Alyn, Rani dan Iqbal merasa lega akhirnya terbebas dari Umi Naya. Iqbal keluar dari persembunyiannya. Dia menepuk nepuk badannya yang penuh debu.
"Dik...Kamu janji ya jangan bilang bilang Umi sama Abah kalau mas Iqbal ada di sini." Alyn memperingatkan Alena.
"Iya tapi kasih aku coklat lagi. Tuh masih ada..."
Alena menunjuk nunjuk saku celana Iqbal.
"Nih..." Iqbal menjulurkan coklat yang niatnya akan di berikan untuk Rani. Iqbal melihat bubur yang teronggok di atas meja belum terjamah.
"Ayo Bal pulang, sebelum Umi masuk ke sini lagi." Ketus Rani.
"Sebentar." Ujar Iqbal.
"Tunggu apa lagi?..." Ketus Rani geram karena sudah tidak sabaran. Namun Iqbal tidak menghiraukannya. Rani sangat jengkel pada Iqbal, bahkan kaki Rani masih gemetar karena ketakutan.
"Kamu belum makan?" Iqbal bertanya menatap Alyn yang menggelengkan kepala.
"Mas cepat pulang sebelum Umi balik lagi kemari." Ucap Alyn yang masih gugup.
"Aku akan pulang setelah kamu memakan buburnya."
"Nanti aku makan sendiri." Jawab Alyn.
"Aku akan memastikan kamu makan dengan benar." Iqbal mengambil piring berisi bubur itu kemudian menyuapi Alyn di posisinya yang sudah duduk.
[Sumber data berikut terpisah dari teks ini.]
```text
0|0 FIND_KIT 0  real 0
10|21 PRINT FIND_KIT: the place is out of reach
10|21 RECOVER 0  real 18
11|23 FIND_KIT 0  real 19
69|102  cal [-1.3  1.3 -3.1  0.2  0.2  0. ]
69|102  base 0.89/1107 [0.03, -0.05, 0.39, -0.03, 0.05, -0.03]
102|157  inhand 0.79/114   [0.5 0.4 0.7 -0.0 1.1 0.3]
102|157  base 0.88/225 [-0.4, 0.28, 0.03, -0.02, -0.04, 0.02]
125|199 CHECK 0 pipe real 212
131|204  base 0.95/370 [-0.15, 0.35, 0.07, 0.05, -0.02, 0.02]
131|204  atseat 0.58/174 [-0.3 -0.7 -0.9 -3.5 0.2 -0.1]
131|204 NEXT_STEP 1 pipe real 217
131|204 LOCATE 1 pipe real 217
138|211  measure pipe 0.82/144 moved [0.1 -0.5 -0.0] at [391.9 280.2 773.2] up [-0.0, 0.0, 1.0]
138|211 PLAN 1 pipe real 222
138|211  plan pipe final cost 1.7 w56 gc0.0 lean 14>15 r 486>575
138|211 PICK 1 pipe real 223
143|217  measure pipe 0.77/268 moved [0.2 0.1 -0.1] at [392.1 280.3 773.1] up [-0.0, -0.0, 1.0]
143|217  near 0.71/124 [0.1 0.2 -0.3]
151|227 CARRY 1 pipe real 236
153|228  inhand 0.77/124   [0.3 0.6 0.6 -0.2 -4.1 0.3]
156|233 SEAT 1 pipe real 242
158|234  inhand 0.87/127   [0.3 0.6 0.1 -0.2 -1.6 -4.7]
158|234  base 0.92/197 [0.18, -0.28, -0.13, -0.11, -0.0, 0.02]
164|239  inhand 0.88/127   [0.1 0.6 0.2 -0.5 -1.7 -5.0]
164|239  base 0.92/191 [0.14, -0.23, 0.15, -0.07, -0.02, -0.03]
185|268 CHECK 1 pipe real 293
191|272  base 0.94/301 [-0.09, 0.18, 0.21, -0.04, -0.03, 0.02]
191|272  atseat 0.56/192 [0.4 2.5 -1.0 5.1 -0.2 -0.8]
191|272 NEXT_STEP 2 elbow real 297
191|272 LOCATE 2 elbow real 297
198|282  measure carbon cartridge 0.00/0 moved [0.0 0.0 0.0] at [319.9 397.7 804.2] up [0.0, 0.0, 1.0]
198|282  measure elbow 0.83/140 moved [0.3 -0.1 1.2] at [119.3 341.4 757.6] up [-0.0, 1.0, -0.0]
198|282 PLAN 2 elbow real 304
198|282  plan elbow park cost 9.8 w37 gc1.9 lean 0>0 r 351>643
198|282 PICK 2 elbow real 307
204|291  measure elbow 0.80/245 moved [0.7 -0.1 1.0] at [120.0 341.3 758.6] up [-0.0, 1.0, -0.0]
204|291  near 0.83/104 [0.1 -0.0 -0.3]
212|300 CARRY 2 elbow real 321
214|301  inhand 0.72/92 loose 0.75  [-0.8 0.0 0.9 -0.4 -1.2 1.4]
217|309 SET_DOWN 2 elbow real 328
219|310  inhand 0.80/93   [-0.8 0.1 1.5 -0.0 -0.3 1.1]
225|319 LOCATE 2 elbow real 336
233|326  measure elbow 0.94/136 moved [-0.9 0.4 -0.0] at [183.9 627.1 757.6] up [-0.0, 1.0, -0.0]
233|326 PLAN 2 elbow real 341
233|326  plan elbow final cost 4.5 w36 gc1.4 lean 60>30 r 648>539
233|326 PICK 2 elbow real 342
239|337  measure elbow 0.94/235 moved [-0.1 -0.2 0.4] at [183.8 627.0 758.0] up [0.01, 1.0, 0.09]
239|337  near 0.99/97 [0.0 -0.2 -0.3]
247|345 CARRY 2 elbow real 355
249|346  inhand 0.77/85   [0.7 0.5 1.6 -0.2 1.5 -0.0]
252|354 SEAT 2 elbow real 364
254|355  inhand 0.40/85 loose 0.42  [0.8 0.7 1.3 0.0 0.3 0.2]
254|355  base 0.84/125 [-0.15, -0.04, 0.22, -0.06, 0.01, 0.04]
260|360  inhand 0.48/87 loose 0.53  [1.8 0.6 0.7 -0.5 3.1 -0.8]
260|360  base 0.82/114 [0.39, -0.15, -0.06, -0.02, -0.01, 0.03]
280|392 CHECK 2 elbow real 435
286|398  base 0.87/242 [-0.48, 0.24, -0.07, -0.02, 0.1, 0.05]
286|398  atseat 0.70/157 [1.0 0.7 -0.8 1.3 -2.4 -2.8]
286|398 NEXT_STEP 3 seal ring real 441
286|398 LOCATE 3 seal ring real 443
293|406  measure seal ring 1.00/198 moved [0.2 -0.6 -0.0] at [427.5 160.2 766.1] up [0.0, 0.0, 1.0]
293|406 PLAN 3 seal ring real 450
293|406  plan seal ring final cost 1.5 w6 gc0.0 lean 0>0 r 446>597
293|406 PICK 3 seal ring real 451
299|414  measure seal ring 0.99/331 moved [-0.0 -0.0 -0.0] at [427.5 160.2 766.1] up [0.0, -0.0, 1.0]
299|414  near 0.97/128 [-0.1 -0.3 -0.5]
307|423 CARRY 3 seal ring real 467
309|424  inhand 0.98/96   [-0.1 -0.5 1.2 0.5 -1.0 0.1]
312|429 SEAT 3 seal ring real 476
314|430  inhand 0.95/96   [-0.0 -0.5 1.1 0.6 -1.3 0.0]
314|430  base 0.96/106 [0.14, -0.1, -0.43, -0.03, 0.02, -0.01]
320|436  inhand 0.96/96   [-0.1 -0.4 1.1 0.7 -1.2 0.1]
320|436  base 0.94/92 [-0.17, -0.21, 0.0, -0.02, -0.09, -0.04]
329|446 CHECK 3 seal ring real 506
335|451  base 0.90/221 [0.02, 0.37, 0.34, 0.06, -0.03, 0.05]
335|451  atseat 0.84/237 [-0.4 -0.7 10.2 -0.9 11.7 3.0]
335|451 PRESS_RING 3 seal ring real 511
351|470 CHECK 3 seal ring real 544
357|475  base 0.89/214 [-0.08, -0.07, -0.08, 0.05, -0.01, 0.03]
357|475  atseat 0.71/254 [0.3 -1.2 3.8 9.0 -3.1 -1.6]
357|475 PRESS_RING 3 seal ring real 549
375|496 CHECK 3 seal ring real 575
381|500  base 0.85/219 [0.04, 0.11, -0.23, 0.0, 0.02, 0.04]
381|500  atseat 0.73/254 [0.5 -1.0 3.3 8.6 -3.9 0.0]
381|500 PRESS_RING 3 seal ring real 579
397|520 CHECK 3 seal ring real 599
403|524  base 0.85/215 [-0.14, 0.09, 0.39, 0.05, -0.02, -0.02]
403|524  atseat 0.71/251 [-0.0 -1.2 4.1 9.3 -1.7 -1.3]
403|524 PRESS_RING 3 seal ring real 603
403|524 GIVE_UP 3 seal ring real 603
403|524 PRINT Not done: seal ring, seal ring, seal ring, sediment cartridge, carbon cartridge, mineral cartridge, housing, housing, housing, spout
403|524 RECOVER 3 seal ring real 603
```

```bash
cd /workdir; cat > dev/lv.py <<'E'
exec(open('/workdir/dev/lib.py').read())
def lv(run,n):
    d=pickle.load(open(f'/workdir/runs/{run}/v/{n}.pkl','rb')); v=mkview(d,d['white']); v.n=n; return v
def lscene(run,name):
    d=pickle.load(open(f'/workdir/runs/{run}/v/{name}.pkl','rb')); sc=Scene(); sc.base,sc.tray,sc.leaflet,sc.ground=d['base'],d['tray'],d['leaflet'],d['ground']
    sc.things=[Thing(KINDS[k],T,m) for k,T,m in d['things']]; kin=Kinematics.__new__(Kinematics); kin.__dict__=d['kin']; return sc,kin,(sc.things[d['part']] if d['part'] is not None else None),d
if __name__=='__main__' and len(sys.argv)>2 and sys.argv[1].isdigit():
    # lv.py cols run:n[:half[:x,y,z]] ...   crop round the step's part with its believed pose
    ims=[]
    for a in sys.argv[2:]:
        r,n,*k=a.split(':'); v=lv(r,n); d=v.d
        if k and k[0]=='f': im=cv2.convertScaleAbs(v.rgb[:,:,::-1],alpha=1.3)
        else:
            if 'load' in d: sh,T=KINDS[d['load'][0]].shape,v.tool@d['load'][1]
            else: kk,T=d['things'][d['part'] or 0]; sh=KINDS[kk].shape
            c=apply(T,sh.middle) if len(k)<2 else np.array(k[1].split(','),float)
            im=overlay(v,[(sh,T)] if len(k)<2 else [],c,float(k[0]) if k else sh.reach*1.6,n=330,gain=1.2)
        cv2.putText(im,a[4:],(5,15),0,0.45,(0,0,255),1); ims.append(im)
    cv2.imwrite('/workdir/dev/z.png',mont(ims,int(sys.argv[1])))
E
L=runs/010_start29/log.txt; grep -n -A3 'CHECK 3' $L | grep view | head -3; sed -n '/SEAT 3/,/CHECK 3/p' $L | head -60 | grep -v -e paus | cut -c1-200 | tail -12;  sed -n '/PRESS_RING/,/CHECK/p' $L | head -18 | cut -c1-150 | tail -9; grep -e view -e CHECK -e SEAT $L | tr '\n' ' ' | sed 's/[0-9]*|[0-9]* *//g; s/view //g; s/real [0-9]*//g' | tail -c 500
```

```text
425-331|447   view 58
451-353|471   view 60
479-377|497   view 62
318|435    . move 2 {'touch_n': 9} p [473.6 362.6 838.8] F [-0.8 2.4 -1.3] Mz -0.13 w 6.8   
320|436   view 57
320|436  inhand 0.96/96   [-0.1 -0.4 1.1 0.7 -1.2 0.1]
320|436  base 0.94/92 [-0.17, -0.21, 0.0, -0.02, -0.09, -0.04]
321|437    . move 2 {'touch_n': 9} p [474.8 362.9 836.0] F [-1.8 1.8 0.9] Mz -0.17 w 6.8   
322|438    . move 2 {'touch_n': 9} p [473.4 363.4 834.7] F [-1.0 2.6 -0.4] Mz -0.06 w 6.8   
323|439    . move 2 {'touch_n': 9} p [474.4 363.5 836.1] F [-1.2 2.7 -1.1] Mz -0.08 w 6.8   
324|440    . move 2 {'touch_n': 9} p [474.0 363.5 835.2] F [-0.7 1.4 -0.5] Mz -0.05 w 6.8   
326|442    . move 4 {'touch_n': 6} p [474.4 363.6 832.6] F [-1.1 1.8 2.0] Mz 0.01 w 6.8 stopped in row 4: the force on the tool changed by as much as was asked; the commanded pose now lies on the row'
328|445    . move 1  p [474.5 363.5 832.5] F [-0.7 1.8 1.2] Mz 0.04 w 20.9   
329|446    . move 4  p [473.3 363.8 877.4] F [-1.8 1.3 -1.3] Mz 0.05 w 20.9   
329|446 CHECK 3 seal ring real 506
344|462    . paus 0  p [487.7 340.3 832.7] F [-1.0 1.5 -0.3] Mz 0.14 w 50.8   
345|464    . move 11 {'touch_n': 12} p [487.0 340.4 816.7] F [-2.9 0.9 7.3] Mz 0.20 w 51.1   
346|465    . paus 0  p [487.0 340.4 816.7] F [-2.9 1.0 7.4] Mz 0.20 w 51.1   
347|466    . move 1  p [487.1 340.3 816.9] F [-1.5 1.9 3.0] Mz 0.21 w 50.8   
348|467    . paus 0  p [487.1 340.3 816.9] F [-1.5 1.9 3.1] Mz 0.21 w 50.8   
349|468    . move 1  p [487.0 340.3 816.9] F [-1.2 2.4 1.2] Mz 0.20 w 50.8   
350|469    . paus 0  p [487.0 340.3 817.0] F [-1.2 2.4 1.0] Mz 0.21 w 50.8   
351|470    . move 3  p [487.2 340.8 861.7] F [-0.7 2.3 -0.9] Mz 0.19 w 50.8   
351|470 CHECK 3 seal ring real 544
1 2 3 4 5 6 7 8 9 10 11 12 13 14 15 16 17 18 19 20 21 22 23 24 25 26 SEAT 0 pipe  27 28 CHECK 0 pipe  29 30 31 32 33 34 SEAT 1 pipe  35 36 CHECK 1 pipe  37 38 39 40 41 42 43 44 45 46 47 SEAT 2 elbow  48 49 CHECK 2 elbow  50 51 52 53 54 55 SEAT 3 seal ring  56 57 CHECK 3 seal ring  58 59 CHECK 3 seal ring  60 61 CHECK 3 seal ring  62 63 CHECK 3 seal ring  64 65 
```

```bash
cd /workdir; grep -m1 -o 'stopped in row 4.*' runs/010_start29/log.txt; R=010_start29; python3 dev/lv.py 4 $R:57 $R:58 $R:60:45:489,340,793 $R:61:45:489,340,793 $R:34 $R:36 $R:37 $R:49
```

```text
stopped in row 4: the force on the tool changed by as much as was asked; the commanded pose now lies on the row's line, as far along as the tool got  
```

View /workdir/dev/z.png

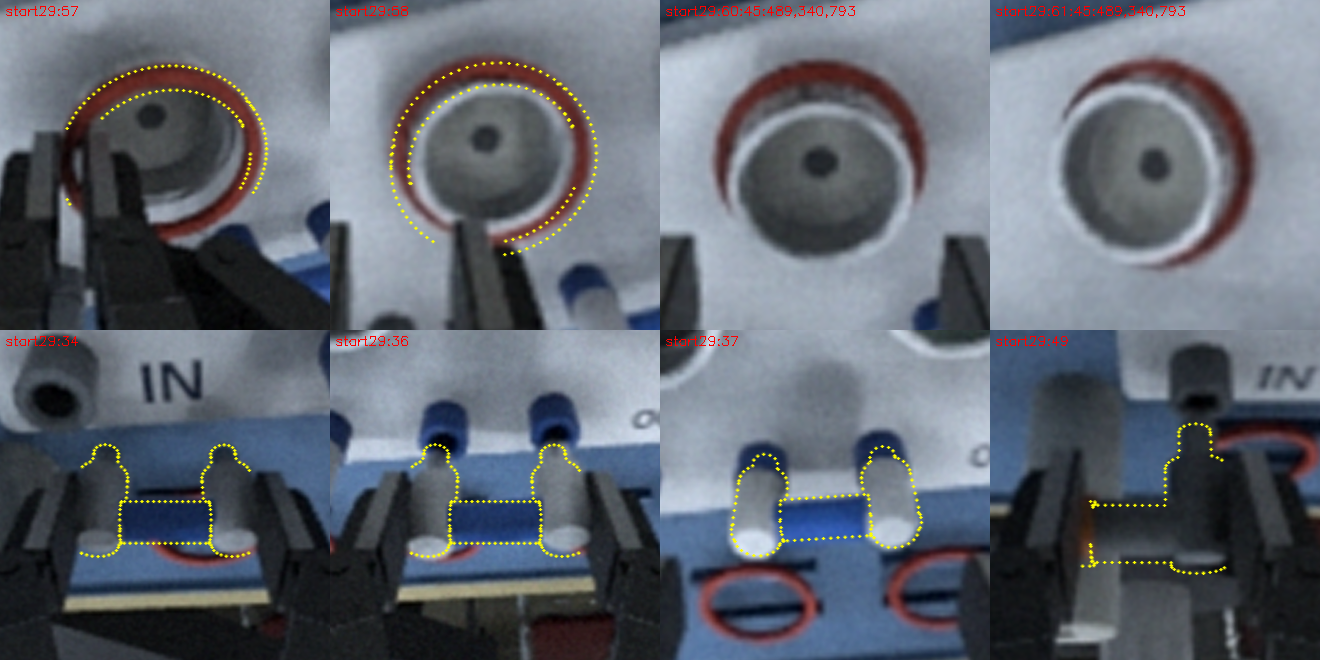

Rani meremas tangannya ke udara, Ingin sekali dia mencekik Iqbal. Setelah kejadian tadi tidak membuat laki laki yang satu ini gentar.
Alyn terus membuka mulutnya, meskipun mulutnya masih penuh dengan bubur. Ia ingin segera menghabiskan buburnya agar Iqbal segera pergi dari kamarnya. Karena Iqbal yang keras kepala tidak akan mau menuruti Alyn.
Pipi Alyn mengembang seperti balon. Dia tampak lucu dengan pipi gembulnya yang penuh bubur.
"Mas sudah kenyang."
"Habiskan." Tegas Iqbal, walapun Alyn merengut Iqbal tetap menyuapinya. Rani bangkit dan merampas bubur itu lalu di letakkannya bubur itu di atas meja.
"Kau tidak dengar Alyn sudah kenyang! Ayo pulang. Ayooooo pulang." Ujar Rani geram sambil menarik narik lengan Iqbal yang tak mau bergeser. Iqbal bangkit dan Rani masih menggenggam tangan Iqbal. Mata Iqbal dan Alyn mengarah ke tangan Rani, sadar di perhatikan Rani reflek melepas tangannya dan mengangkatnya tinggi-tinggi ke udara.
"Hehehe maaf tidak sengaja."
"Lyn aku pulang dulu. Kamu cepat sembuh! Kalau tidak! Aku akan sering sering main kesini." Ucapan Iqbal membuat Alyn dan Rani mendelik tak percaya.
"Ayoooo pulaaang." Rani mendorong punggung Iqbal dan berjalan mengarah ke jendela.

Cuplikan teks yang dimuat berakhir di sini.